Once that is done, it will attract a new class of shareholder in the form of index funds.
Gance can be expected to talk on Thursday about how he and his brother set up their first store in 1972, part of the Amcal chain. They hired newly minted graduate Mario Verrocchi in 1980.
In 2000 Jack Gance and Verrocchi went out on their own, to found the Chemist Warehouse group (initially Chemistop) with a new store in Footscray in Melbourne.
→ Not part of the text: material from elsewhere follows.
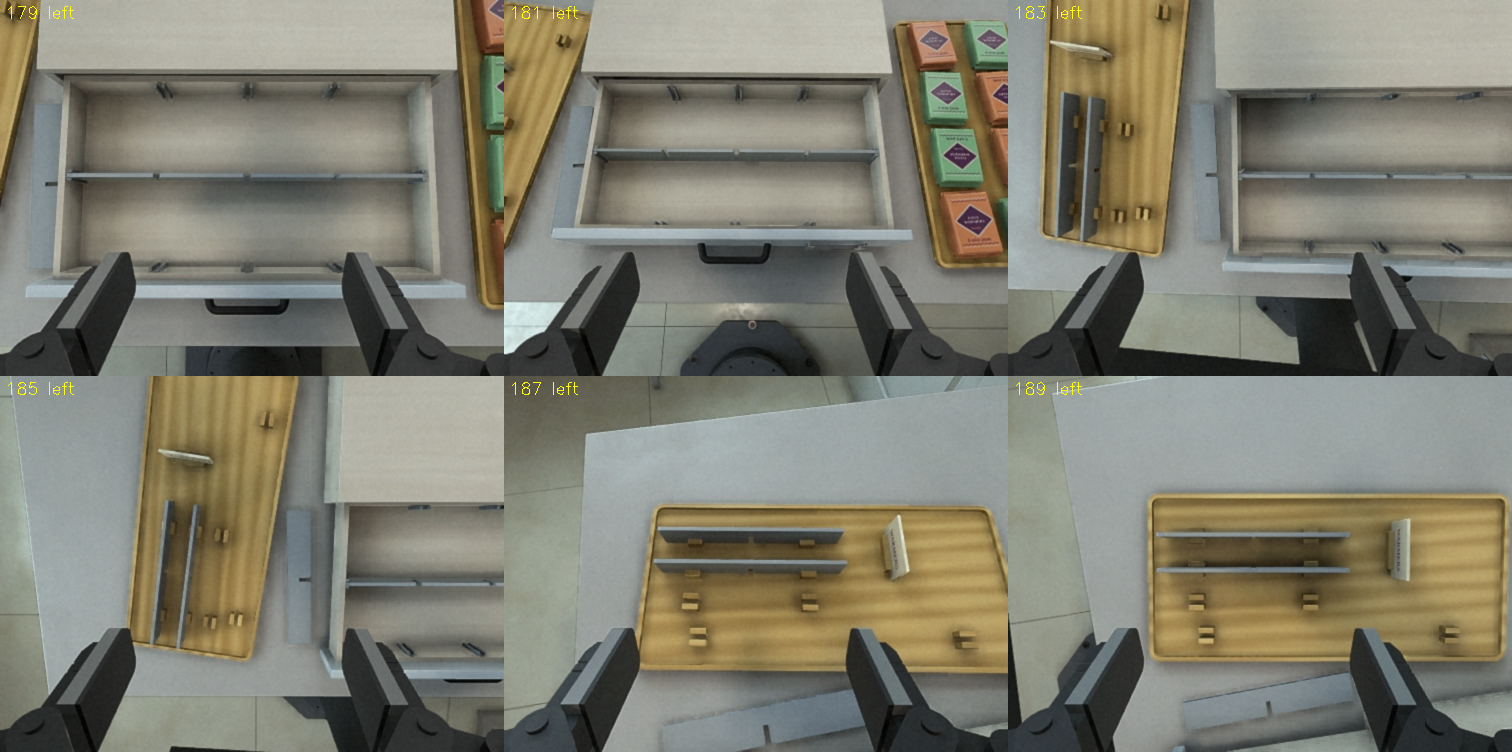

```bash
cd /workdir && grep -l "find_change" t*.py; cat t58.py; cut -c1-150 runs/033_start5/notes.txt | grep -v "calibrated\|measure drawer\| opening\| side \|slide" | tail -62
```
They launched the Chemist Warehouse brand in 2003 with an aggressive franchise-driven growth strategy taking store numbers to 100 by 2008.
The company was an early mover in the China market, establishing a partnership with Alibaba’s TMall Global in 2015 – a move driven by an entrepreneurial Chinese Chemist Warehouse pharmacy operator, Nancy Jian, who could see the interest in its products by Chinese customers including Australian-based local Chinese shoppers or daigou.
Its products have regularly done well with Chinese customers in the annual November 11 Singles Day sales.
The move drove Gance (who was originally unenthusiastic about eCommerce) to step up the company’s focus on selling online, establishing a dedicated online fulfilment centre in the same year and encouraging it to expand its logistics and distribution centre network.
It moved into New Zealand, where it now has 50 stores, in 2017, and into Dubai in 2024.
While the company has signalled plans to continue its store rollout in Australia and offshore, the next few years will also see a heavy attention to cost control.
Company chair Michael Sammells told investors in the prospectus that the merged group can deliver $60m a year in synergies by the fourth year “through the rationalisation of duplicate costs and supply chain optimisation” across the combined business.
Verrocchi will continue to run Chemist Warehouse, reporting to current Sigma chief executive Vikesh Ramsunder who will run the combined listed group.
As a big new player on the ASX at a time when there have not been many big names coming to the Australian market, the fortunes of the combined group will be closely watched.
Jack Gance has a good story to tell about the massive growth of his empire, and his 50-year career in retail pharmacy.
But shareholders and potential investors will be looking to the future when deciding on where to put their money.